No one doubted that such an occasion was proper, if not long overdue. The city already had statues of Bobby Orr, Larry Bird, Red Auerbach and a tunnel named for Ted Williams. Then first-year Celtics coach Brad Stevens attended the ceremony and observed, that Russell is "the greatest winner of all time in the history of team sports.”
That November day came to mind when I read a column this week by my friend and former Boston Globe colleague, Dan Shaughnessy, who now feels Tom Brady has eclipsed Russell, Orr and anyone else to play professional sports in Boston. (This after a distinctly un-Brady like game in Super Bowl LIII, although the result was familiar.) I send out a tweet saying, “Nope. Russell is. Sorry Dano” and my Twitter notifications exploded. (I am just slightly behind Katy Perry in Twitter followers.)
Not to diminish anything Brady has done — he has a strong case as the best professional football player of all time — but, I’m sorry, no one surpasses Russell. Not in Boston — or, for that matter, anywhere else.
It’s really pretty easy. Why do Brady and everyone else play the games they play? They play to win. That may sound simplistic, but it’s true. The elite don’t play for personal awards or recognition. They play to win. Auerbach would concur. So would Bill Belichick. So, I suspect, would Brady.
Which brings us back to the man that Stevens accurately called “the greatest.” Shaughnessy acknowledges that Russell was “the greatest winner in the history of American sports.” Last I checked, football was an American sport. And while Brady has done what no other NFL quarterback has done, he in no way approaches Russell as the consummate winner.
I know. People will argue that Russell did it in a smaller league, which is true. But he also regularly played against Wilt Chamberlain, Jerry West, Oscar Robertson and Elgin Baylor. It is not Russell’s fault that the NBA was much smaller then, or that the Celtics needed to win only a couple playoff series. How many playoff games do the Patriots need to win a Super Bowl?
Russell’s consistency as a winner is astounding. No other team athlete — not Brady, not Michael Jordan — comes close. There are a number of statistics that speak to Russell’s dominance, but my favorite is 21-0. That’s the record of teams he anchored in what I like to call “Loser Goes Home” games. That would include series-deciding games in the NBA as well as his play in leading the University of San Francisco to two straight NCAA titles and Uncle Sam’s 1956 Olympic squad to gold in Melbourne. Of those 21 victories, 11 were NBA playoff games, 10 Game 7’s and one Game 5.

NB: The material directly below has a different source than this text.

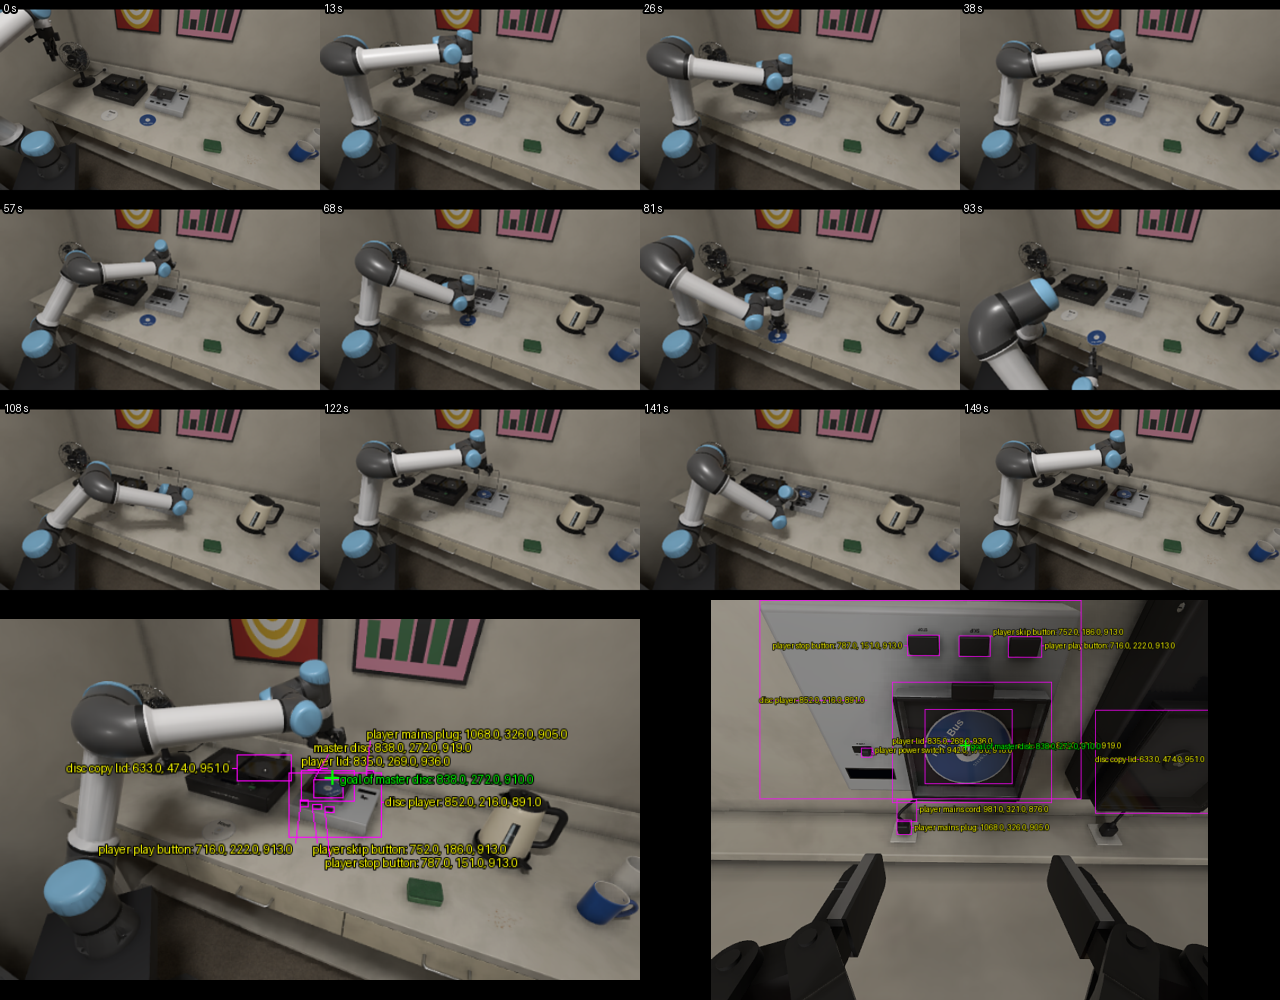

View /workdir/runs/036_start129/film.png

But those are just singular events. Russell’s brilliance led the Celtics to eight consecutive NBA titles and 11 in 13 years. The last three years he did it as a player- coach, winning two championships with an aging, underdog team which did what no other NBA team had done — win a playoff series after trailing 3-1, with Games 5 and 7 on the road.
Russell, like Orr, changed the way his sport was played. Russell focused on defense, rebounding, passing and shot-blocking, where he mastered the art of not only blocking the shot, but keeping the ball in play. Until Russell came along, those were seen as secondary assets to offense and scoring. He was a superb athlete, having been a high jumper in college. His combination of speed, athleticism and, above all, intelligence was unmatched. He didn’t neatly fit into any pre-conceived mold but he sure set one. He rarely came out of games.
And yes, Auerbach deserves credit for recognizing this in Russell. Belichick gets the same for recognizing it in Brady as well. It’s the je ne sais quoi that the great ones possess. Orr had it. Russell had it. Brady has it. The coaches cultivated it.
But no one accomplished what Russell did. He won and he changed the game he played. His record of success will likely go unmatched.
Brady will get his statue. He deserves it. He will probably retire (at some point, we think) as the winningest quarterback in NFL history. But the greatest athlete in Boston professional sports history? Nope. It’s Russell.